United States: About 50 muddy souls dragged their meagre belongings out of a rubbish-strewn California creek bed on Thursday as police and social-service workers began clearing away California’s largest homeless encampments.

The jungle, a bunch of flimsy shelters, lies in the shadow of Silicon Valley.

Dozens of police construction workers in hazmat suits joined social workers to demolish the community that has housed as many as 350 people living in squalor next door to billionaire neighbours including Google and Apple.

Thousands flee ahead of Hagupit

Philippines: Tens of thousands of people fled coastal villages and landslide-prone areas in the central Philippines on yesterday as Typhoon Hagupit bore down on eastern coasts of the island nation.

Ports were shut across the archipelago and the coastguard suspended sea travel. Hagupit was churning slowly across the Pacific yesterday, with winds reaching 130mph near its centre.

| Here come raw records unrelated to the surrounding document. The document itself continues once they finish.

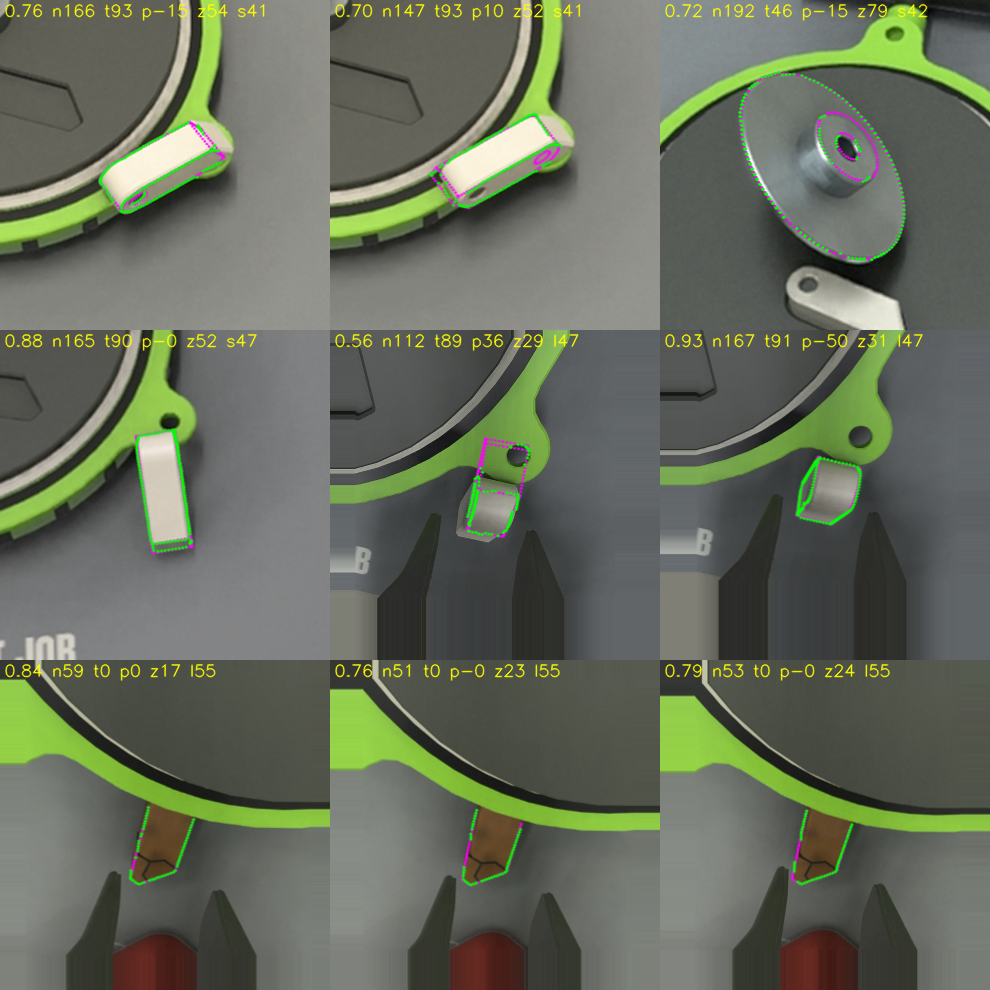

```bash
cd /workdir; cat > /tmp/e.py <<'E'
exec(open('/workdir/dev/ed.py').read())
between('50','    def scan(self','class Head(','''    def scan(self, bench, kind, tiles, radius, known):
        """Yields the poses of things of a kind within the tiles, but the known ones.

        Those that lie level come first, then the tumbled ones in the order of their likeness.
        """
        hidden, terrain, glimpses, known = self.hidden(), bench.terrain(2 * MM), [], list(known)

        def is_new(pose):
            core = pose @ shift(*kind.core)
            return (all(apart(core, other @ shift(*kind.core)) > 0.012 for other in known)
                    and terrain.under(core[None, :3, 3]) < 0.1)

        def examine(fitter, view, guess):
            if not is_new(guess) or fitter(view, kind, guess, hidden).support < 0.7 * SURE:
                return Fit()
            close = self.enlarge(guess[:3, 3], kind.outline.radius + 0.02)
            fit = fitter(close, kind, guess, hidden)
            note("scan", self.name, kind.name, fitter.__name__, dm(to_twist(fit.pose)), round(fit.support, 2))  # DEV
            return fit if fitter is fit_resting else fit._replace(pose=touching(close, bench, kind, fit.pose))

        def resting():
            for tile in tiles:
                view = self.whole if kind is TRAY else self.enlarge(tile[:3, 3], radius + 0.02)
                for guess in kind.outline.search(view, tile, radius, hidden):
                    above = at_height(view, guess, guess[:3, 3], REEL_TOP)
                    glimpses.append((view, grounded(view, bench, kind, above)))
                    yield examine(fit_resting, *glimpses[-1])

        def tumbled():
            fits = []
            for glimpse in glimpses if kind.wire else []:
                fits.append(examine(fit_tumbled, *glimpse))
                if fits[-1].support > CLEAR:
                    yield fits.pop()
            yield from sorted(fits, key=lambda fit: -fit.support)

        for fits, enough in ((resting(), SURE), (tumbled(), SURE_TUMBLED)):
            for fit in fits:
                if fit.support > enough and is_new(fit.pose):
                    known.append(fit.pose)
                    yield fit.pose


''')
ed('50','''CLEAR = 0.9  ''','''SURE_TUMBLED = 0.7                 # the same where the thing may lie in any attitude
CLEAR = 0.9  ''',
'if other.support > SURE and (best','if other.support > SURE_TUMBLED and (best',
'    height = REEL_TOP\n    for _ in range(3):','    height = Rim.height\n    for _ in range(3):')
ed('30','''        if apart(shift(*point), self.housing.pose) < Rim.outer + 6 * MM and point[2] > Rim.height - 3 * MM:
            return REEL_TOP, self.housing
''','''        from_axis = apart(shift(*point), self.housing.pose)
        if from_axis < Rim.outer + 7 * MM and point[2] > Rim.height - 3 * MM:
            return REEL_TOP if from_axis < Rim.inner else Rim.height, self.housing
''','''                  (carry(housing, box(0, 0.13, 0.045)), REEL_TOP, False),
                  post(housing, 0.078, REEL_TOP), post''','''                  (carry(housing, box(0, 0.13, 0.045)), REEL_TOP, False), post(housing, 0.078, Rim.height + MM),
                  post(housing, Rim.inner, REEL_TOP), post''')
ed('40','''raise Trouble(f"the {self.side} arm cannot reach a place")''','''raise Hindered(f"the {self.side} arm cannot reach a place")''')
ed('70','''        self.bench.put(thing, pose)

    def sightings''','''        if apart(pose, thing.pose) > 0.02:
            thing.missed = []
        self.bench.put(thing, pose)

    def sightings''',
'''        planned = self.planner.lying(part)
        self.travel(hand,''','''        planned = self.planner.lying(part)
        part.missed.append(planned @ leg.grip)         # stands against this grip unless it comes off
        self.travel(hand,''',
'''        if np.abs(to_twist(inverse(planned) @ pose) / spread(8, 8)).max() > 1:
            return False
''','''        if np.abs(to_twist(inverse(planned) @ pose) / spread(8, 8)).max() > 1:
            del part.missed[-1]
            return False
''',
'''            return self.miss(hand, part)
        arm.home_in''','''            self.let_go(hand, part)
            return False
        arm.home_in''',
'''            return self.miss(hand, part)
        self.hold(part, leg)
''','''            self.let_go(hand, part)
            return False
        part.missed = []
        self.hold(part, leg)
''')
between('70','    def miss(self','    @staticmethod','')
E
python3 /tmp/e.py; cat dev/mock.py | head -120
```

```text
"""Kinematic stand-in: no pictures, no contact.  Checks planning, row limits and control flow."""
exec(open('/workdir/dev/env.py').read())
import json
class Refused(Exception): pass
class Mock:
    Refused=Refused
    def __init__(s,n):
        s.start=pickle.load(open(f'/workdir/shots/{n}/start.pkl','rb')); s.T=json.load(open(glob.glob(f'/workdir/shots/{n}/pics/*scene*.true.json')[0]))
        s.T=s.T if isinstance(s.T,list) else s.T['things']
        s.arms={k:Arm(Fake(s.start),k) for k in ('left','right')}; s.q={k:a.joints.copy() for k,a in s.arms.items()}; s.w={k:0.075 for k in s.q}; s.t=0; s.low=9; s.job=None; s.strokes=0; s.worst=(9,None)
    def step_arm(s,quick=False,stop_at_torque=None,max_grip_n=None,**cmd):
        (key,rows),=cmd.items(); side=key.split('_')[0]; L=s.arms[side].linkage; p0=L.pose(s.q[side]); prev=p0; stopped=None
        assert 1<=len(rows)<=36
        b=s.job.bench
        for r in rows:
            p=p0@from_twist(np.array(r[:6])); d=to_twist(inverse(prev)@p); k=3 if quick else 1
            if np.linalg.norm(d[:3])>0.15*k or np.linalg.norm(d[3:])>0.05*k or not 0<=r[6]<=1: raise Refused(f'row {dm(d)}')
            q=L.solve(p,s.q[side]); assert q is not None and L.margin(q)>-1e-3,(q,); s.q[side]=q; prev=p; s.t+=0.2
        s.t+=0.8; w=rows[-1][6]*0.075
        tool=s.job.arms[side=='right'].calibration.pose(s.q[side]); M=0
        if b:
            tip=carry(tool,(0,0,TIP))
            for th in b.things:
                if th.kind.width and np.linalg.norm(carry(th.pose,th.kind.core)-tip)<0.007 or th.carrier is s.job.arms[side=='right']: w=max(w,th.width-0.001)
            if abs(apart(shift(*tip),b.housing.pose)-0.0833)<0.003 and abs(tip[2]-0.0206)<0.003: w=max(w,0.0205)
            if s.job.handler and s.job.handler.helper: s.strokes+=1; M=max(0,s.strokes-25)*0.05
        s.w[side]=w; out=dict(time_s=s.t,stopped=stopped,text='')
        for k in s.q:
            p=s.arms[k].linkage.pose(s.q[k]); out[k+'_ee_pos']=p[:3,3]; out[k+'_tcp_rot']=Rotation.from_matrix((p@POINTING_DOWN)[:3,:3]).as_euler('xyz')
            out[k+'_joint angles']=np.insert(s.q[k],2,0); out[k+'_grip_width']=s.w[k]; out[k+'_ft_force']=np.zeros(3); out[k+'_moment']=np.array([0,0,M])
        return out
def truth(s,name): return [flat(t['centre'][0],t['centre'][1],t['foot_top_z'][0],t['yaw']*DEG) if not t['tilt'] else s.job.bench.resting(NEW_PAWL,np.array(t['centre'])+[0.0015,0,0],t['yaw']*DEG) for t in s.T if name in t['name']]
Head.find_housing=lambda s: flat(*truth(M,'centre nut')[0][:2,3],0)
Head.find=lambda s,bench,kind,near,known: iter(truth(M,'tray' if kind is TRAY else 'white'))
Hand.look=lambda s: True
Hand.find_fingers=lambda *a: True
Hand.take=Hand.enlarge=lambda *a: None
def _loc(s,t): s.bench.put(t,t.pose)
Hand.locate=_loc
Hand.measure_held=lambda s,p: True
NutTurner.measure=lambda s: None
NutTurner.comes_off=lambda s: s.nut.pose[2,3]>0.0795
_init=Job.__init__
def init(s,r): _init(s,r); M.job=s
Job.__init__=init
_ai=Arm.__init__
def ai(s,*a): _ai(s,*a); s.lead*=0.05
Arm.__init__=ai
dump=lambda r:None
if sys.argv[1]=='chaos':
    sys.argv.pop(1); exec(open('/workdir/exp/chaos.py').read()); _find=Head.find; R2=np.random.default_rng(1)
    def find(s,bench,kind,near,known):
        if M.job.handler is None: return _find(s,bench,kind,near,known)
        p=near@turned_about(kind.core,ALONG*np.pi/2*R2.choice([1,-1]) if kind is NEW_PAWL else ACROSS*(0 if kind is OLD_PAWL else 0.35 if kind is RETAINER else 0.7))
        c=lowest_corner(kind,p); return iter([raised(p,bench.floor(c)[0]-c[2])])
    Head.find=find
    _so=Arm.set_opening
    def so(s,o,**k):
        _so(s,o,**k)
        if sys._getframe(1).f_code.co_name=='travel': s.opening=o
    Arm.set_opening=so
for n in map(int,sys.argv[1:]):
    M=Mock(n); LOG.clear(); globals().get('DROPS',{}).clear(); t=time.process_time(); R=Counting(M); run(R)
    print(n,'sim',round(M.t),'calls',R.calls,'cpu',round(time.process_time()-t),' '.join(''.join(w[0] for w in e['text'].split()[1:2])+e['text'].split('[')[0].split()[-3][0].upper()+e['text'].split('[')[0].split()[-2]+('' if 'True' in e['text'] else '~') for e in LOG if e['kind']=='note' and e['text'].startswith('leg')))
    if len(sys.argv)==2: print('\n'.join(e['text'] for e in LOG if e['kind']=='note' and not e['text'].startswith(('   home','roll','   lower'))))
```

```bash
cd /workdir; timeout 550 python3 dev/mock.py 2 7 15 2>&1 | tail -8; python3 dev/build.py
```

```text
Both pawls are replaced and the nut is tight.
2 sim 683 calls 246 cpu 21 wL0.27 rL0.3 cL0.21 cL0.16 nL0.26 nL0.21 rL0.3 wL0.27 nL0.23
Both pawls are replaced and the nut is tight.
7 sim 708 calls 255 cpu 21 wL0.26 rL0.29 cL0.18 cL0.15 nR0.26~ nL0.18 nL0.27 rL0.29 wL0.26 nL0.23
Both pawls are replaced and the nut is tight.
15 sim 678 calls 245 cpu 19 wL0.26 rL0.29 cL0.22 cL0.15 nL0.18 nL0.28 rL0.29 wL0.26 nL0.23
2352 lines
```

It is expected to slam into the central Philippines this afternoon.

100k without water after fire

Maldives: Water was cut off to more than 100,000 residents in the capital Male yesterday because of a fire in the city’s water treatment plant.

Minister Mohamed Shareef said the government had declared a crisis situation and India, Sri Lanka and the US had offered help.

The capital is located on a low-lying island in the Indian Ocean that has no natural water source and depends entirely on treated sea water.

Anti-nazi benefits Bill goes to Obama

United States: A Bill that will block nazi war criminals from receiving social security benefits headed to President Barack Obama for his signature yesterday.

The Senate gave final congressional approval by voice vote late on Thursday to a measure that would shut a loophole which had allowed suspected former nazis to be paid millions of dollars in benefits.

Social democrats in bed with right

Greenland: The leader of the island’s largest party said yesterday that he is forming a centre-right coalition government.

Kim Kielsen said his social-democratic Siumut party, the centrist Democrats and the conservative Atassut will have 17 of Parliament’s 31 seats.

Mr Kielsen, Greenland’s next premier, said Siumut could not agree with left-leaning Inuit Ataqatigiit (IA) over uranium mining. Siumut finished barely ahead of IA in the November 28 elections.

Stolen marbles lent to Russian museum

Russia: The British Museum said yesterday that it would loan one of the Elgin Marbles to the Hermitage Museum in Russia.

The trustees said the marble sculpture of the river god Ilissos, a reclining male figure from the West Pediment of the Parthenon, will be part of a major exhibition marking the 250th anniversary of the Hermitage.

The headless sculpture is among those stolen from Greece more than two centuries ago by Scottish nobleman Lord Elgin.

Canberra says No to climate fund

Australia: Foreign Minister Julie Bishop insisted yesterday that Canberra wouldn’t donate to the UN fund to support climate change adaptation on vulnerable South Pacific islands but would only help directly if at all.

Ms Bishop claimed: “The Green Climate Fund is about supporting developing countries build resilience to climate change. Australia is already doing that through our aid programme.”

DNA Nobel prize medal sells for £3m

United States: A 1962 Nobel prize medal for the discovery of the structure of DNA has sold at auction for $4.7m (£3m) — a world record for any Nobel prize.

The gold medal won by James Watson was purchased on Thursday by a buyer who wished to remain anonymous.

His research partner Francis Crick’s medal sold last year for $2.2m (£1.4m). Prof Crick died in 2004.